= Capiz's at-large congressional district =

Congressional district of the Philippines

Capiz's at-large congressional district refers to the provincewide electoral district that was used to elect members of Philippine national legislatures in Capiz before 1987.

Capiz first elected its representatives at-large in the 1943 Philippine legislative election for a seat in the National Assembly of the Second Philippine Republic. Before 1943, the province which also included the territories of present-day Aklan and Romblon (until 1919) was represented in the national legislatures through its first, second and third districts. The province was also earlier represented in the Malolos Congress of the First Philippine Republic in 1898 by appointed delegates residing in Luzon.

The three districts were restored in Capiz ahead of the 1941 Philippine House of Representatives elections whose elected representatives only began to serve following the dissolution of the Second Republic and the restoration of the Philippine Commonwealth in 1945. The province lost its third district following the separation of Aklan in 1956. An at-large district would not be used in the province again until the 1984 Philippine parliamentary election for two seats in the Batasang Pambansa. It became obsolete following the 1987 reapportionment under a new constitution that restored Capiz's two congressional districts.

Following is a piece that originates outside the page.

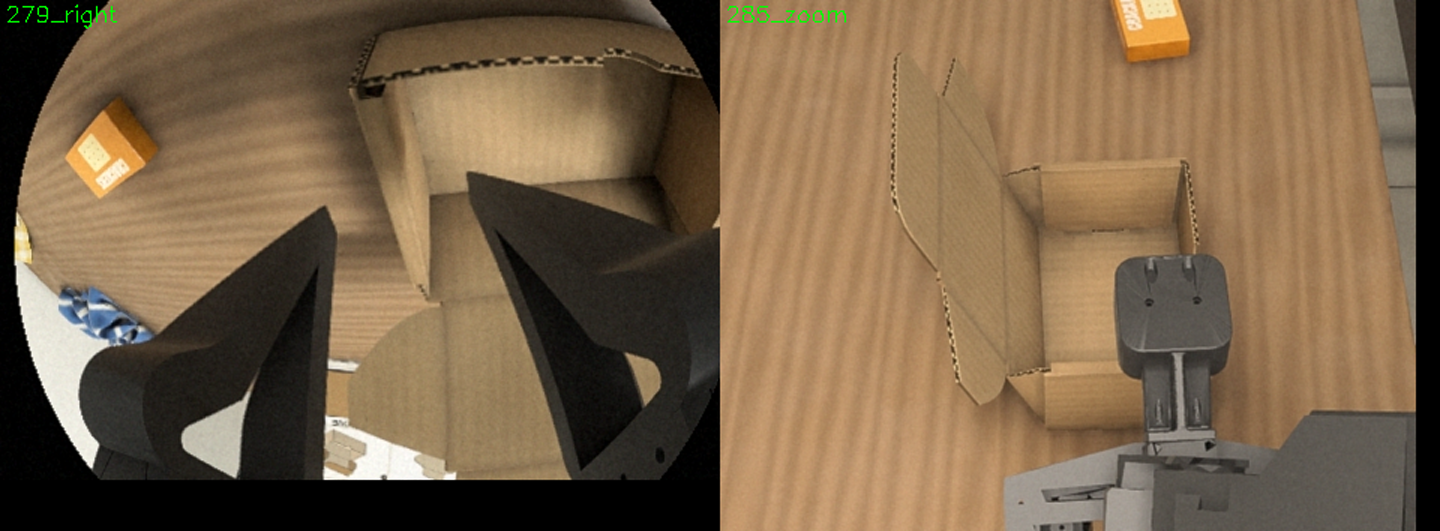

==Representation history==

#: Term of office; National Assembly; Seat A; Seat B; Seat C
Start: End; Image; Member; Party; Electoral history; Image; Member; Party; Electoral history; Image; Member; Party; Electoral history
Capiz's at-large district for the Malolos Congress
District created June 18, 1898.
–: September 15, 1898; March 23, 1901; 1st; Mariano Bacani; Nonpartisan; Appointed.; Juan Baltazar; Nonpartisan; Appointed.; Miguel Zaragoza; Nonpartisan; Appointed.
#: Term of office; National Assembly; Seat A; Seat B; Seats eliminated
Start: End; Image; Member; Party; Electoral history; Image; Member; Party; Electoral history
Capiz's at-large district for the National Assembly (Second Philippine Republic)
District re-created September 7, 1943.
–: September 25, 1943; February 2, 1944; 1st; Eduardo Abalo; KALIBAPI; Elected in 1943.; Alfredo V. Jacinto; KALIBAPI; Appointed as an ex officio member.
District dissolved into Capiz's 1st, 2nd and 3rd districts.
#: Term of office; Batasang Pambansa; Seat A; Seat B
Start: End; Image; Member; Party; Electoral history; Image; Member; Party; Electoral history
Capiz's at-large district for the Regular Batasang Pambansa
District re-created February 1, 1984.
–: July 23, 1984; March 25, 1986; 2nd; Enrique M. Belo; Independent; Elected in 1984.; Charles B. Escolin; KBL; Elected in 1984.
District dissolved into Capiz's 1st and 2nd districts.